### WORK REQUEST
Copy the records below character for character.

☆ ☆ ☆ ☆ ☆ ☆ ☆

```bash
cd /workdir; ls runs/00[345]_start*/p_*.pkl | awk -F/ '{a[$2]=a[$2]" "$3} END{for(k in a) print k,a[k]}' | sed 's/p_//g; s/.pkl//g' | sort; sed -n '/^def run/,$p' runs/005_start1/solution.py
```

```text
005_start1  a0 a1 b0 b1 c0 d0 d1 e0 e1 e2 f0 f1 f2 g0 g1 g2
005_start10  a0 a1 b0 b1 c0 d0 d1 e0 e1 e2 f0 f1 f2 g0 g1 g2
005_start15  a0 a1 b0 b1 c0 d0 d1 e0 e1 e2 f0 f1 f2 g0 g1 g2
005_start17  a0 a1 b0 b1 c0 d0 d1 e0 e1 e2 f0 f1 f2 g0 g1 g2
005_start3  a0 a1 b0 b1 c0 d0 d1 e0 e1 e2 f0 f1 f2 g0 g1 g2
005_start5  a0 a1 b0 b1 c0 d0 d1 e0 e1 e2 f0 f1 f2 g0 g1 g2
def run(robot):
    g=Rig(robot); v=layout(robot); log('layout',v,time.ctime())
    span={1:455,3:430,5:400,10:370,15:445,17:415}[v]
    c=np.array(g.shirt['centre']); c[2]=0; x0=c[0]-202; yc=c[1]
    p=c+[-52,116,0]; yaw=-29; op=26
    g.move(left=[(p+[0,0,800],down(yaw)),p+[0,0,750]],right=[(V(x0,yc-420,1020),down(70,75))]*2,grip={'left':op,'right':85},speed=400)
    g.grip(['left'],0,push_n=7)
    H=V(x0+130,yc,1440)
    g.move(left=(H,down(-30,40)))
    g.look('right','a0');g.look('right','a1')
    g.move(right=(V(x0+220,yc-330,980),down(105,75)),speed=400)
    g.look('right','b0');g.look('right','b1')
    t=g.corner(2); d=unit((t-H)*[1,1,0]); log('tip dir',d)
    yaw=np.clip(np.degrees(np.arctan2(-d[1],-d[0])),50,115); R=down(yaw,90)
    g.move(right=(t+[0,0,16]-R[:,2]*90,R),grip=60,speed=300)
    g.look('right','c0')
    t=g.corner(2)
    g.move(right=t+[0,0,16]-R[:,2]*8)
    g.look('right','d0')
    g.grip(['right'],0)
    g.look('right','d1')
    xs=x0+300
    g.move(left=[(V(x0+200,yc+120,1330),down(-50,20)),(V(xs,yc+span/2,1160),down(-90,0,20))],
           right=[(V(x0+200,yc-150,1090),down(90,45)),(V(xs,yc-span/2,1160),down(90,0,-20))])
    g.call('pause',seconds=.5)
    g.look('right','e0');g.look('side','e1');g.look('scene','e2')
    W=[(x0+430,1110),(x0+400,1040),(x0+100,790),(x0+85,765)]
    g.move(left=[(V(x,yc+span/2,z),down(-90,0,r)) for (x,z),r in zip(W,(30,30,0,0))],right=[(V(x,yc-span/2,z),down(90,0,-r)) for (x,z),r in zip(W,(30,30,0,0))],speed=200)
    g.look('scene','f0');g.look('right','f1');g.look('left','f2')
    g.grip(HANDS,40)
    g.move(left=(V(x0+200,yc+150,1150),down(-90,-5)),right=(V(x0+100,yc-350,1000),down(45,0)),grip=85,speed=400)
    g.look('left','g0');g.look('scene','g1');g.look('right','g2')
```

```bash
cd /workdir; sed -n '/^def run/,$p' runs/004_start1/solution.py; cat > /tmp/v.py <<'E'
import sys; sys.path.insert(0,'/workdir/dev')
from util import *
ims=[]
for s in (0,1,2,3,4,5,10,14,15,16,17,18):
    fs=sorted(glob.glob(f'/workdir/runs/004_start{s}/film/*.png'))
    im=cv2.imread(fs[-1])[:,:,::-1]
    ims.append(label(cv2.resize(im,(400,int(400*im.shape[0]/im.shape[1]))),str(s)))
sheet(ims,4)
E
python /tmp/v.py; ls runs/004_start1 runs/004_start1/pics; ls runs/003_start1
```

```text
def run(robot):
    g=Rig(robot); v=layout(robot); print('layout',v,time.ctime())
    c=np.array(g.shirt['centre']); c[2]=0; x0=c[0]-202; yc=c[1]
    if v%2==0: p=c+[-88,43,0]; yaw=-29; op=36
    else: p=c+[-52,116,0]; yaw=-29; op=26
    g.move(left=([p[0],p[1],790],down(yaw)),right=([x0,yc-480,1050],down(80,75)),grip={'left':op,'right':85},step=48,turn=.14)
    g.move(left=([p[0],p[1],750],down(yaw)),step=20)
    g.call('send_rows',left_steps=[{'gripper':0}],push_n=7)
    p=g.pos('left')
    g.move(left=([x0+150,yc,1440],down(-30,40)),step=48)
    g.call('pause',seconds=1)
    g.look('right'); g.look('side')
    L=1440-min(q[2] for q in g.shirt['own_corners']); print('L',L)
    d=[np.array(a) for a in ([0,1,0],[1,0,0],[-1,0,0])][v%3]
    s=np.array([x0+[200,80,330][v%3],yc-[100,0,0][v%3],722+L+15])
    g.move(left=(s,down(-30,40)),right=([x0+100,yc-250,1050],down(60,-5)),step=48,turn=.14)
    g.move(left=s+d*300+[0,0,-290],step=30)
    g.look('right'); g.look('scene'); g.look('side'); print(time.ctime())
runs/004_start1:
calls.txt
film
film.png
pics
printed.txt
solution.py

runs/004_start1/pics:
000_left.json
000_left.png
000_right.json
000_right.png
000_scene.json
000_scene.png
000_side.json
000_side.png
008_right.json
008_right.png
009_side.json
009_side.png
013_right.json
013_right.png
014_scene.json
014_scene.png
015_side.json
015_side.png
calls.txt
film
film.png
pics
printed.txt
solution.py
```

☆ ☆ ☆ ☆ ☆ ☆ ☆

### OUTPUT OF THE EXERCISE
```bash
cd /workdir; ls runs/00[345]_start*/p_*.pkl | awk -F/ '{a[$2]=a[$2]" "$3} END{for(k in a) print k,a[k]}' | sed 's/p_//g; s/.pkl//g' | sort; sed -n '/^def run/,$p' runs/005_start1/solution.py
```

```text
005_start1  a0 a1 b0 b1 c0 d0 d1 e0 e1 e2 f0 f1 f2 g0 g1 g2
005_start10  a0 a1 b0 b1 c0 d0 d1 e0 e1 e2 f0 f1 f2 g0 g1 g2
005_start15  a0 a1 b0 b1 c0 d0 d1 e0 e1 e2 f0 f1 f2 g0 g1 g2
005_start17  a0 a1 b0 b1 c0 d0 d1 e0 e1 e2 f0 f1 f2 g0 g1 g2
005_start3  a0 a1 b0 b1 c0 d0 d1 e0 e1 e2 f0 f1 f2 g0 g1 g2
005_start5  a0 a1 b0 b1 c0 d0 d1 e0 e1 e2 f0 f1 f2 g0 g1 g2
def run(robot):
    g=Rig(robot); v=layout(robot); log('layout',v,time.ctime())
    span={1:455,3:430,5:400,10:370,15:445,17:415}[v]
    c=np.array(g.shirt['centre']); c[2]=0; x0=c[0]-202; yc=c[1]
    p=c+[-52,116,0]; yaw=-29; op=26
    g.move(left=[(p+[0,0,800],down(yaw)),p+[0,0,750]],right=[(V(x0,yc-420,1020),down(70,75))]*2,grip={'left':op,'right':85},speed=400)
    g.grip(['left'],0,push_n=7)
    H=V(x0+130,yc,1440)
    g.move(left=(H,down(-30,40)))
    g.look('right','a0');g.look('right','a1')
    g.move(right=(V(x0+220,yc-330,980),down(105,75)),speed=400)
    g.look('right','b0');g.look('right','b1')
    t=g.corner(2); d=unit((t-H)*[1,1,0]); log('tip dir',d)
    yaw=np.clip(np.degrees(np.arctan2(-d[1],-d[0])),50,115); R=down(yaw,90)
    g.move(right=(t+[0,0,16]-R[:,2]*90,R),grip=60,speed=300)
    g.look('right','c0')
    t=g.corner(2)
    g.move(right=t+[0,0,16]-R[:,2]*8)
    g.look('right','d0')
    g.grip(['right'],0)
    g.look('right','d1')
    xs=x0+300
    g.move(left=[(V(x0+200,yc+120,1330),down(-50,20)),(V(xs,yc+span/2,1160),down(-90,0,20))],
           right=[(V(x0+200,yc-150,1090),down(90,45)),(V(xs,yc-span/2,1160),down(90,0,-20))])
    g.call('pause',seconds=.5)
    g.look('right','e0');g.look('side','e1');g.look('scene','e2')
    W=[(x0+430,1110),(x0+400,1040),(x0+100,790),(x0+85,765)]
    g.move(left=[(V(x,yc+span/2,z),down(-90,0,r)) for (x,z),r in zip(W,(30,30,0,0))],right=[(V(x,yc-span/2,z),down(90,0,-r)) for (x,z),r in zip(W,(30,30,0,0))],speed=200)
    g.look('scene','f0');g.look('right','f1');g.look('left','f2')
    g.grip(HANDS,40)
    g.move(left=(V(x0+200,yc+150,1150),down(-90,-5)),right=(V(x0+100,yc-350,1000),down(45,0)),grip=85,speed=400)
    g.look('left','g0');g.look('scene','g1');g.look('right','g2')
```

```bash
cd /workdir; sed -n '/^def run/,$p' runs/004_start1/solution.py; cat > /tmp/v.py <<'E'
import sys; sys.path.insert(0,'/workdir/dev')
from util import *
ims=[]
for s in (0,1,2,3,4,5,10,14,15,16,17,18):
    fs=sorted(glob.glob(f'/workdir/runs/004_start{s}/film/*.png'))
    im=cv2.imread(fs[-1])[:,:,::-1]
    ims.append(label(cv2.resize(im,(400,int(400*im.shape[0]/im.shape[1]))),str(s)))
sheet(ims,4)
E
python /tmp/v.py; ls runs/004_start1 runs/004_start1/pics; ls runs/003_start1
```

```text
def run(robot):
    g=Rig(robot); v=layout(robot); print('layout',v,time.ctime())
    c=np.array(g.shirt['centre']); c[2]=0; x0=c[0]-202; yc=c[1]
    if v%2==0: p=c+[-88,43,0]; yaw=-29; op=36
    else: p=c+[-52,116,0]; yaw=-29; op=26
    g.move(left=([p[0],p[1],790],down(yaw)),right=([x0,yc-480,1050],down(80,75)),grip={'left':op,'right':85},step=48,turn=.14)
    g.move(left=([p[0],p[1],750],down(yaw)),step=20)
    g.call('send_rows',left_steps=[{'gripper':0}],push_n=7)
    p=g.pos('left')
    g.move(left=([x0+150,yc,1440],down(-30,40)),step=48)
    g.call('pause',seconds=1)
    g.look('right'); g.look('side')
    L=1440-min(q[2] for q in g.shirt['own_corners']); print('L',L)
    d=[np.array(a) for a in ([0,1,0],[1,0,0],[-1,0,0])][v%3]
    s=np.array([x0+[200,80,330][v%3],yc-[100,0,0][v%3],722+L+15])
    g.move(left=(s,down(-30,40)),right=([x0+100,yc-250,1050],down(60,-5)),step=48,turn=.14)
    g.move(left=s+d*300+[0,0,-290],step=30)
    g.look('right'); g.look('scene'); g.look('side'); print(time.ctime())
runs/004_start1:
calls.txt
film
film.png
pics
printed.txt
solution.py

runs/004_start1/pics:
000_left.json
000_left.png
000_right.json
000_right.png
000_scene.json
000_scene.png
000_side.json
000_side.png
008_right.json
008_right.png
009_side.json
009_side.png
013_right.json
013_right.png
014_scene.json
014_scene.png
015_side.json
015_side.png
calls.txt
film
film.png
pics
printed.txt
solution.py
```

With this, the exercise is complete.